For Somalia, the EU Global Gateway presents both an opportunity and a test. If effectively implemented, development-led investments in infrastructure, skills, and private sector growth can begin to address the economic exclusion and institutional fragility that underpin youth irregular migration. Improved access to energy, connectivity, and finance has the potential to expand local labour markets, particularly in urban centres where migration pressures are most acute. However, the impact on migration dynamics will depend on whether these interventions translate into visible, accessible opportunities for young people, including within informal and transitional sectors where most employment is currently generated. Weak absorptive capacity, fragmented governance, and insecurity remain significant constraints, meaning that without sustained capacity-building and local ownership, Global Gateway projects risk improving macro-level indicators without altering everyday livelihood realities that shape migration decisions.
For Europe, the Global Gateway represents a strategic shift from short-term containment towards a longer-term effort to influence migration drivers at source. Development-led engagement in Somalia offers the possibility of reducing irregular migration pressures over time while contributing to broader objectives such as regional stability, trade, and energy security. Yet expectations must be carefully managed. The relationship between development investment and migration outcomes is neither immediate nor linear, and political pressure for rapid reductions in arrivals risks undermining support for structurally focused approaches. The EU’s credibility will therefore hinge less on short-term migration statistics and more on its ability to sustain engagement, coordinate across institutions, and demonstrate that partnership-based development can complement—rather than replace—migration management objectives.

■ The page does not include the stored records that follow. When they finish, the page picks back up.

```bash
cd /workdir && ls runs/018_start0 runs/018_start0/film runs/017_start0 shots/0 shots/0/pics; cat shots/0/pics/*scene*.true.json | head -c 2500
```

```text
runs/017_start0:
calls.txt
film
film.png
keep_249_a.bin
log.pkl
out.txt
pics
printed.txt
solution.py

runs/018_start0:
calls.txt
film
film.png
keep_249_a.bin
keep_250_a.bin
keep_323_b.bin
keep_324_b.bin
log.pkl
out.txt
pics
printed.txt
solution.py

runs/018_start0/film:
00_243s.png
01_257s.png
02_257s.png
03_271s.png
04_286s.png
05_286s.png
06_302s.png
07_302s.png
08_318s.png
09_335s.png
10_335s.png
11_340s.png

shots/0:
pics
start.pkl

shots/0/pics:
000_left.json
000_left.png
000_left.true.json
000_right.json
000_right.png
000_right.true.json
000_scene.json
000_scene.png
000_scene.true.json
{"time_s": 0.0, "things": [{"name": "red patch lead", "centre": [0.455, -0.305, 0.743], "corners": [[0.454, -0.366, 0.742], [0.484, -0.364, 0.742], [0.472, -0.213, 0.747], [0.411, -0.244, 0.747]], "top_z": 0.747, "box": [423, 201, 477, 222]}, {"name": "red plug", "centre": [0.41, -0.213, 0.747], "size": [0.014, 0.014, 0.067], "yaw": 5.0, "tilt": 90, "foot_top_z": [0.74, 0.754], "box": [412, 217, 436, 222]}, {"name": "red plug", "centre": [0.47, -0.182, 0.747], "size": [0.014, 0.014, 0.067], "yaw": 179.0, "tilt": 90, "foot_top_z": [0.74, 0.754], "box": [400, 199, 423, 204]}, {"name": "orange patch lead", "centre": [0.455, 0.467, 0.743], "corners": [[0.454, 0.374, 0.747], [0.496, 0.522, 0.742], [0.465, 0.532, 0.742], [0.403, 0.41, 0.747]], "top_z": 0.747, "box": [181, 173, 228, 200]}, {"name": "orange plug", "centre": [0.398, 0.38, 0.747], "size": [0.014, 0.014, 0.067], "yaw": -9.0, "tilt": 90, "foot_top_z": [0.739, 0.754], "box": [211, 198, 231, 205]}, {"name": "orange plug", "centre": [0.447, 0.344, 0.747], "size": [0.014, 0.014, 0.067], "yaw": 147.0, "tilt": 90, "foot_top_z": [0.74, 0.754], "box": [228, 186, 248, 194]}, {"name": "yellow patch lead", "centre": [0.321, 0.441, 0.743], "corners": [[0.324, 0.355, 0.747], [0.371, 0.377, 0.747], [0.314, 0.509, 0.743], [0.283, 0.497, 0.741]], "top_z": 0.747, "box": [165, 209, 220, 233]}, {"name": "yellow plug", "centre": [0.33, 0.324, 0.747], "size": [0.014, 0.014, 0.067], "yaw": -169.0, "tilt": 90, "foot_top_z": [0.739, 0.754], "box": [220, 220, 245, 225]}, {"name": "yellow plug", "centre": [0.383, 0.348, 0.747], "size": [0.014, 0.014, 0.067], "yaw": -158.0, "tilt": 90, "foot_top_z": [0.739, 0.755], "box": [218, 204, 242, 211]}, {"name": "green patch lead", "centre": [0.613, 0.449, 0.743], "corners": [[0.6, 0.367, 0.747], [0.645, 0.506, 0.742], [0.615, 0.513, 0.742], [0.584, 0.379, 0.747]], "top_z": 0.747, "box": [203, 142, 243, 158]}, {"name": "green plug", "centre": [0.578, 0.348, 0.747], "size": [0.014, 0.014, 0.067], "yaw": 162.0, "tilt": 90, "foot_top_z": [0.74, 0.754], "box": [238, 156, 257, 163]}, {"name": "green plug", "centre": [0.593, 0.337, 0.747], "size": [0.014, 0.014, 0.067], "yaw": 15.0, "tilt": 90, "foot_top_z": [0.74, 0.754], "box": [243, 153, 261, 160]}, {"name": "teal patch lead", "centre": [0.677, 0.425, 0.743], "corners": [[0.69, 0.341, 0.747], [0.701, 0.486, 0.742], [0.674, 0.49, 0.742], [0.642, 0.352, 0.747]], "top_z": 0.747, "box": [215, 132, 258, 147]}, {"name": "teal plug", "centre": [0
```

Ultimately, the implications for both Somalia and Europe converge around time, trust, and alignment. For Somalia, Global Gateway interventions must resonate with youth realities and strengthen state capacity in ways that endure beyond project cycles. For Europe, success depends on recognising migration as a long-term structural issue rather than a crisis to be solved quickly. Where these perspectives align, the Global Gateway has the potential to reshape not only migration dynamics, but the broader terms of EU–Somalia cooperation.
The EU’s Global Gateway represents a strategic shift from securitised migration control toward addressing the structural conditions shaping youth mobility in Somalia. Its emphasis on education, institutional capacity, and employment creation offers a credible framework for influencing migration decisions over time. However, development-led approaches can only affect irregular migration if investments translate into visible opportunities, stronger governance, and improved prospects for young people. In fragile contexts such as Somalia, managing expectations, strengthening local ownership, and sustaining long-term engagement will be as critical as the scale of investment itself.